By Adam Pagnucco.

Few issues animate Democratic and progressive activists more than voting rights.  And more than at any point since the 1960s, voting rights are under attack.  President Donald Trump and his right-wing allies tried to launch a coup to keep him in office five years ago and have never ceased their efforts to break America’s electoral system ever since.  Democrats everywhere have risen to defend democracy.  It’s the one issue on which everyone on Team Blue agrees, right?

Wrong.

That’s because House Democrats in Annapolis are now sabotaging the right of Marylanders to vote in an egregious attempt to protect Maryland’s deplorable boss-driven legislative appointments system.  It’s a shocking display of hypocrisy and must not stand.

First, some background.  Maryland’s constitution mandates that when members of the General Assembly leave office during their terms, party central committees pick their successors and send them to the governor for appointment.  Back in 2023, Common Cause estimated that nearly one-quarter of General Assembly members were originally appointed.  That same year, Bethesda Magazine found that 35% of MoCo’s General Assembly members were originally appointed.  On many occasions, central committee members have even gotten themselves appointed to the legislature.  Virginia instead allows special elections for legislative vacancies.  Maryland voters wish they had the same rights as Virginia voters as they have embraced special elections at nearly every opportunity in non-General Assembly elections.  A 2023 poll found that 85% of Maryland voters favored special elections to fill legislative vacancies.

Nevertheless, the Iron Law of Oligarchy has prevailed as Maryland’s boss system has proven durable.  Many legislators have tried to break it, introducing 20 bills to do so since 2008.  Their authors have included Senators Jamie Raskin, Rich Madaleno, Brian Feldman, Clarence Lam and Cheryl Kagan and Delegates David Moon and Linda Foley.  Several Republicans have also introduced or co-authored special elections bills including Senator Mike Hough and Delegates Christian Miele, Kevin Hornberger and Neil Parrott.  (Yes, that Neil Parrott.)  And yet, through last year, the Lords of Annapolis have killed them all.  It’s beyond shameful that some Republicans are more interested in protecting voting rights than many Democrats.
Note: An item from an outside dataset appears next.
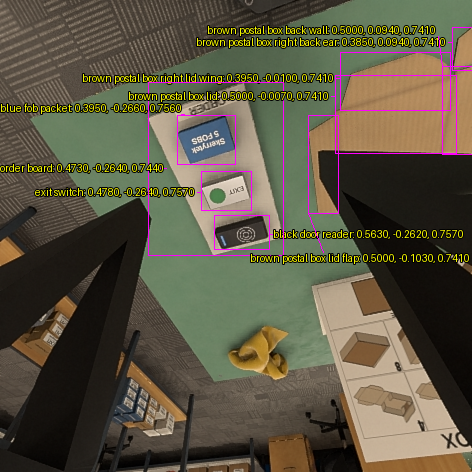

This year, with pressure rising to end the boss system, voting rights opponents have come up with a particularly devious way to kill special elections.  The device is a dispute over whether Maryland should engage in redistricting to counter Trump’s attempt to gerrymander his way to keeping the U.S. House.  Governor Wes Moore and the leadership of the House of Delegates believe the state should redistrict to knock out Maryland’s lone GOP Congressman, the execrable Andy Harris.  Senate President Bill Ferguson and most of his caucus believe redistricting is too risky and might backfire, perhaps creating mischief by the courts and maybe even another GOP seat.  In a showdown between the two chambers, the Senate has refused to budge.

So the House played a power move, attaching redistricting language to Kagan’s latest special elections bill which had passed the Senate on a 43-1 vote.  House leaders knew that redistricting was a non-starter in the Senate but at least they could use that as an excuse to kill special elections.  Kagan told Maryland Matters: “I assume that the bill is now dead.”  Ferguson confirmed it.

And so for those who prefer boss picks to voting, it’s Mission Accomplished.  Backroom deals, cronyism and machine politics flourish while Maryland voters still lack the rights that their cousins in Virginia freely exercise.  And yet House leaders continue to decry the anti-democratic tactics of Trump and his MAGA legions.

We reply with a central truth:

You cannot claim to be a defender of democracy while blocking the right of Marylanders to vote.

Congressional redistricting, whatever its merits, has nothing to do with whether Marylanders get to vote for their state legislators.  Let’s start by protecting our voting rights with special elections.  Let’s proceed with whatever the best path forward on redistricting may be.  And let’s finish by securing our franchise everywhere else in the nation.  Whatever we do, the rights of political bosses must never rein supreme over the rights of voters.

Now, let us give one last chance to voting opponents to redeem themselves.  If they wish to slither out of the stinking swamp of hypocrisy, there is an easy way to do it.  They can pass Delegate Linda Foley’s special elections bill, which is identical to Kagan’s but remains bottled up in a House committee.  Passing it cleanly would result in easy passage through the Maryland Senate, thereby giving voters a generational win.

Failure to do so makes a mockery of the name “Democrats,” sabotaging democracy to lock in the iron grip of oligarchy.